I got talked into picking cherries for some old fart with a fruit stand. The guy came and picked me up along with two of my friends in his Chevy pickup. The guy bragged about his paint job that he'd done all by himself using house paint and a big brush. Honestly, it was the roughest looking thing I'd ever seen, wavy and ridged like a potato chip. My friends and I hopped in the bed, sitting on empty fruit baskets. As we bounced down the old road to the orchards, one of my friends started laughing at this fat lady wearing this big sun hat. We thought that we'd be working with the old man, but it turns out that the funny fat lady would be our real boss.

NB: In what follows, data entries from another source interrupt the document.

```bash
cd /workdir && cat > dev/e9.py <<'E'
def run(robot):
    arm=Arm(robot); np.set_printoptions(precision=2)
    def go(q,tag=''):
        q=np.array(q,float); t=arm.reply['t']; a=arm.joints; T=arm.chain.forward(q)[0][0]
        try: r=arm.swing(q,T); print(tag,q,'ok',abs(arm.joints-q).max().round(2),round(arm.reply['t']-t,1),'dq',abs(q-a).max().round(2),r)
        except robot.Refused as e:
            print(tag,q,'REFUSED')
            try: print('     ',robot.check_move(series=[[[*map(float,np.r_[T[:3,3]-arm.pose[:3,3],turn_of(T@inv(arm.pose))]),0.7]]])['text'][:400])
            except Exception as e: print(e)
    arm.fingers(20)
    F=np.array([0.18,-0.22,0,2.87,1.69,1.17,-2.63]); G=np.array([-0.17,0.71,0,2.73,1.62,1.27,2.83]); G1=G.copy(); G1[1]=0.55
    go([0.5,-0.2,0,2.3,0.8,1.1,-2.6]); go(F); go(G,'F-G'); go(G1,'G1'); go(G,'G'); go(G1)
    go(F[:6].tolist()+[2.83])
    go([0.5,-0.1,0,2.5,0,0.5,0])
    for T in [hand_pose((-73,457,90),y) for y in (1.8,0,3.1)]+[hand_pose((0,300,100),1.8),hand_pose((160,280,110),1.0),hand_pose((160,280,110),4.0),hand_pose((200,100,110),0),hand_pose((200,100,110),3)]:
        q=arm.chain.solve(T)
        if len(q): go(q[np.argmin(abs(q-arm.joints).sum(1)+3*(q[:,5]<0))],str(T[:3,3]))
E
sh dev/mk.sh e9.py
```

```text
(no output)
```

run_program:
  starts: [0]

This fat lady sat under a canopy in front of a big fold out table with a lock box of money and a cooler full of Tab. After the old fart handed us to her, she went on a big rant about if she catches us touching any of her stuff we won't get paid, if we screw around we won't get paid, and then drifted off about where to start picking. We got paid by the pound, so we needed to pick a lot. We got up on these loosey-goosey wood ladders and started picking, then about 20 minutes into it, picking and eating, and then finally an all out cherry fight. The Fat lady heard what was going on but was too lazy to get out of her chair, so she just let out a bovine like groan followed by, "Quit screwing around!"

It was really hot and about three hours in we were past hungry and dying of thirst. We thought that the next guy to take a basket up to the stand should beg her for one of the Tabs and whatever else she had in the cooler. One of my buddies ended up going there first and was turned down. She actually yelled at him for asking then directed him over to a bucket full of the nastiest water imaginable. We were too thirsty to protest, so we drank what we could keep down.

After the fourth hour of picking we noticed that the lady had left her stand. The lock box was gone, but the cooler was still there. We were a little unsure if we could get away with taking anything out of there without being caught. We went over anyway and looked inside the cooler. There was only one Tab left and it was open. This was back in the day of the tall glass bottle. My friend held up the bottle; the dripping ice water ran down the sides of the bottle and caught the Summer sun just like the damn commercials. We were in desperation waiting for our turn; then to our horror, our friend hawked up a huge loogey and spat in her drink. After the rest of us got over our initial disappointment and outrage, we realized the genius of what this kid did. So, we both took our turns spitting into this ladies' drink. Yes, she drank it, and yes, we got paid too. That was one of my first lessons in workplace anarchy and I'll treasure it forever.

Are you a Grunt?

Where do you sit on the Totem pole of life? Do you work your ass off for mere pennies? Do you feel that you've been put on this earth only to make others' lives easier? Are you a Private in Iraq? Do you have to clean the scum off of someone else's shoes? Do you feel like a stepping stone, doormat, currency or any other useful device for exploitation? Do you fit in the trenches better than the country club?
If any of these apply, then welcome. This blog will include some stories of mine and whomever that reflect on living La Vida Broka, life in the fastfood lane, and other humorous or soul crushing life experiences in the workplace. Any names placed in these chronicles will be changed to protect the innocent...blah, blah, blah!